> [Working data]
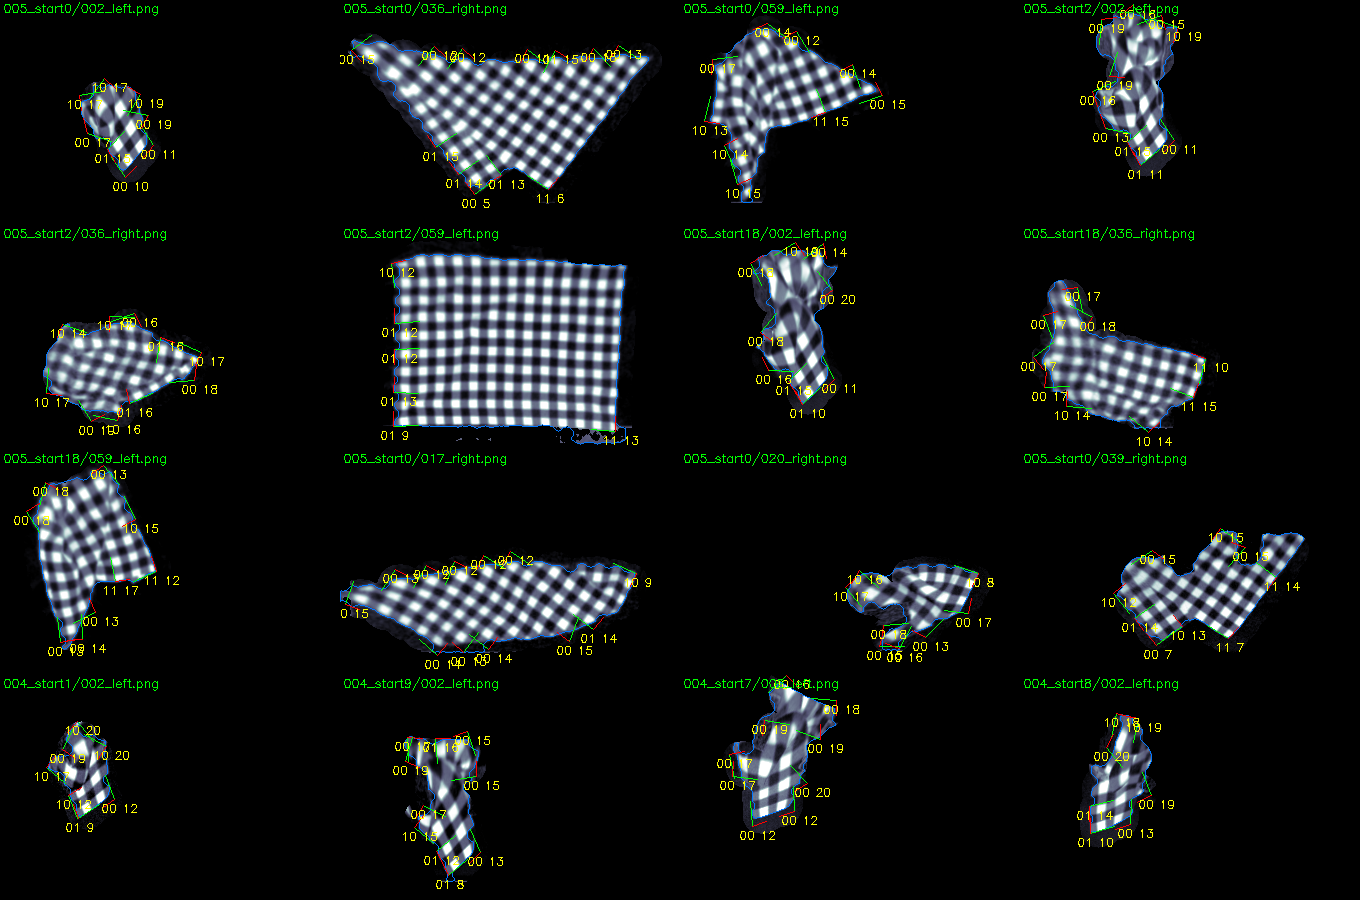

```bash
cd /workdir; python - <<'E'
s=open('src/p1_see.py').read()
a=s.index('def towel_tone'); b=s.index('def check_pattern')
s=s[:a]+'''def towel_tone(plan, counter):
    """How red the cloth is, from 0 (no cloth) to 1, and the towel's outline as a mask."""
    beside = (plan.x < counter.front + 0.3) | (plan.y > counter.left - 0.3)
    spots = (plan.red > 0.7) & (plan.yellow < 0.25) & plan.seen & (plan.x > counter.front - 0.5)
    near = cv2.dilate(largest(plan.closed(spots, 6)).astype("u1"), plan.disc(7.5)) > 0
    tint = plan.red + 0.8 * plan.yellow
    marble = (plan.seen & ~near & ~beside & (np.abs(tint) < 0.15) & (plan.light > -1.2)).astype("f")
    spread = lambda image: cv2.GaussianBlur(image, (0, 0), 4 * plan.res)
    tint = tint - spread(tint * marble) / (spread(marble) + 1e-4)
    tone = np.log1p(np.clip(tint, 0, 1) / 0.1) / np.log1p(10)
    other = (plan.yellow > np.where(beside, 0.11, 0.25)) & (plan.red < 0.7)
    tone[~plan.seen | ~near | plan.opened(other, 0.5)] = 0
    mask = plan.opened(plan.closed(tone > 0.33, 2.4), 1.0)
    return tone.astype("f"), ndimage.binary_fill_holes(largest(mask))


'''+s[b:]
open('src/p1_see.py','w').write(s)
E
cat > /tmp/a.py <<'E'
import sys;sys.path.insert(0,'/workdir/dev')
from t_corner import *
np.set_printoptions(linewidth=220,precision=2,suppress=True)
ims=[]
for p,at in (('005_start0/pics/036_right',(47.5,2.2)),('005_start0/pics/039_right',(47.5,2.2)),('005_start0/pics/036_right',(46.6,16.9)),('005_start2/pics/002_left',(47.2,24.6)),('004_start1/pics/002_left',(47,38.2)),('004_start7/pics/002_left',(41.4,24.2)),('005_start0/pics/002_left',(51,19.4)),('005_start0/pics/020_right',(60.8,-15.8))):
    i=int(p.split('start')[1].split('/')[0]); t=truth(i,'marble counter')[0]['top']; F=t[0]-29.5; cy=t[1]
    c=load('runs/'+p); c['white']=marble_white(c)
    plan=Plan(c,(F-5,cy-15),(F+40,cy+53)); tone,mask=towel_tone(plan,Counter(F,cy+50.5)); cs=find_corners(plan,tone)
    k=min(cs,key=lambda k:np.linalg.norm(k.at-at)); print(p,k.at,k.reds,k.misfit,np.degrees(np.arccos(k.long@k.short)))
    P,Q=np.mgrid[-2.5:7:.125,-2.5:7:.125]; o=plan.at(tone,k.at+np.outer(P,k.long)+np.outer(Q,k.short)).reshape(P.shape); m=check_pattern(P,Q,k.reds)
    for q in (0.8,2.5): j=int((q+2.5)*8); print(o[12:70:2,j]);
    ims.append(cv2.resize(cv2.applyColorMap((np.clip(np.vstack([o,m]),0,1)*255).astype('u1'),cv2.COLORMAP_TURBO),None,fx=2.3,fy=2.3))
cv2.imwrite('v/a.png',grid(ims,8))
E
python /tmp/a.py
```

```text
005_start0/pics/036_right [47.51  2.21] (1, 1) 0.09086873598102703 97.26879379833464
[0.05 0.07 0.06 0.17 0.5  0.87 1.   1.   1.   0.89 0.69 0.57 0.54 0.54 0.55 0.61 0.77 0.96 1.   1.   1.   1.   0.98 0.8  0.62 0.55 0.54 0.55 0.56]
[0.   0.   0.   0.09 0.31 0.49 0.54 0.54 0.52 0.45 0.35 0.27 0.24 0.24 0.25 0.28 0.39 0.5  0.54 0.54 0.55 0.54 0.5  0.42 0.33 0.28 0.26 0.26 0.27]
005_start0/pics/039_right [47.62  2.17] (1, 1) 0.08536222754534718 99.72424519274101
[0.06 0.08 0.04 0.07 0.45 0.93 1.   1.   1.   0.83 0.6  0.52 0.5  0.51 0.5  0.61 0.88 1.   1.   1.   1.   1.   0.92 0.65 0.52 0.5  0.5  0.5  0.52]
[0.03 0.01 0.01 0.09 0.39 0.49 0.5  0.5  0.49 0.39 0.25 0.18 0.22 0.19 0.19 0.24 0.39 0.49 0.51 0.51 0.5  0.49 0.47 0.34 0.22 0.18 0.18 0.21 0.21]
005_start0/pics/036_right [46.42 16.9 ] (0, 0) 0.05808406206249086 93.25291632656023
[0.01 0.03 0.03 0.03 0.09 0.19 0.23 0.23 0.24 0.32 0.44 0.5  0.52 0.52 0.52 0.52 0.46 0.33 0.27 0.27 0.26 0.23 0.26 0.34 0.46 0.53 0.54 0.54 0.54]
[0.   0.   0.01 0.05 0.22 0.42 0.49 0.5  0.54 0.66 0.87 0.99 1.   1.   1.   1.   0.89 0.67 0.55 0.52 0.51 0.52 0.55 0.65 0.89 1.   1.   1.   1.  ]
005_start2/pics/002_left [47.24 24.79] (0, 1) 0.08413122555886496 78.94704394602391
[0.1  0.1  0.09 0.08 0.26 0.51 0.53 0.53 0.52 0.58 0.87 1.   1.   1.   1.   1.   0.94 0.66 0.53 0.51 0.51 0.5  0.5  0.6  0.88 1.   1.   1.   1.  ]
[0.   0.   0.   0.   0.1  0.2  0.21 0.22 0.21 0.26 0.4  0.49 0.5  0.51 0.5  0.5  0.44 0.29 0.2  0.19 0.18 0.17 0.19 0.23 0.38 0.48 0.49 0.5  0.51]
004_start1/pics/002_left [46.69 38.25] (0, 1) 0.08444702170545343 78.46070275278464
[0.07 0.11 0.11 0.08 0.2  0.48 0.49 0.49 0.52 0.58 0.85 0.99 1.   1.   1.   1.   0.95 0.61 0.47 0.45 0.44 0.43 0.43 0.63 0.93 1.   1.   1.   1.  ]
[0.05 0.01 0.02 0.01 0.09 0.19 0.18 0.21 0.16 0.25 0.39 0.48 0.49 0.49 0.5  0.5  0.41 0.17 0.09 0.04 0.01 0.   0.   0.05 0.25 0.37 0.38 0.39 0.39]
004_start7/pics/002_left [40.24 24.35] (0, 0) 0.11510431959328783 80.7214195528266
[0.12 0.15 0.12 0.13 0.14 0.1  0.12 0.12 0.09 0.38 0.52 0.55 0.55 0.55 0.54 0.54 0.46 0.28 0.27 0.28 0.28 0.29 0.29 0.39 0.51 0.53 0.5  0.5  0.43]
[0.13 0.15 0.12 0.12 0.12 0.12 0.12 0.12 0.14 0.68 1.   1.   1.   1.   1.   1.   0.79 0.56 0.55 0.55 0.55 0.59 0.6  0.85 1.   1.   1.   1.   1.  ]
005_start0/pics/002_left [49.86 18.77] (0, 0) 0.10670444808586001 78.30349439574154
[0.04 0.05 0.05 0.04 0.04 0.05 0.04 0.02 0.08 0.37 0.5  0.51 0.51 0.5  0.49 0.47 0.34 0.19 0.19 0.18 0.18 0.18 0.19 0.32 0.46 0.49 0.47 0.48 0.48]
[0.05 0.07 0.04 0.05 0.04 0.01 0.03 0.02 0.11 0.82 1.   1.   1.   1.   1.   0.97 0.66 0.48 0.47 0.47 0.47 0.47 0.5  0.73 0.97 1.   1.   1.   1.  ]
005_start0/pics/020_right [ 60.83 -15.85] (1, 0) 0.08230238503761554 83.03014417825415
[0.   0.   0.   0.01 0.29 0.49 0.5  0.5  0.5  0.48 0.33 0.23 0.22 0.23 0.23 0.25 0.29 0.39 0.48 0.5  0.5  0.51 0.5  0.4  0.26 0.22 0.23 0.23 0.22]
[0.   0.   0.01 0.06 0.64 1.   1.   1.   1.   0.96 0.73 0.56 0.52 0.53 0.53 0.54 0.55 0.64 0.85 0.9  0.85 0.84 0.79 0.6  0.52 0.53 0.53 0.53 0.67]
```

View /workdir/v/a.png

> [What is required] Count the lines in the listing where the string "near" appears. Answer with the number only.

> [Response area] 3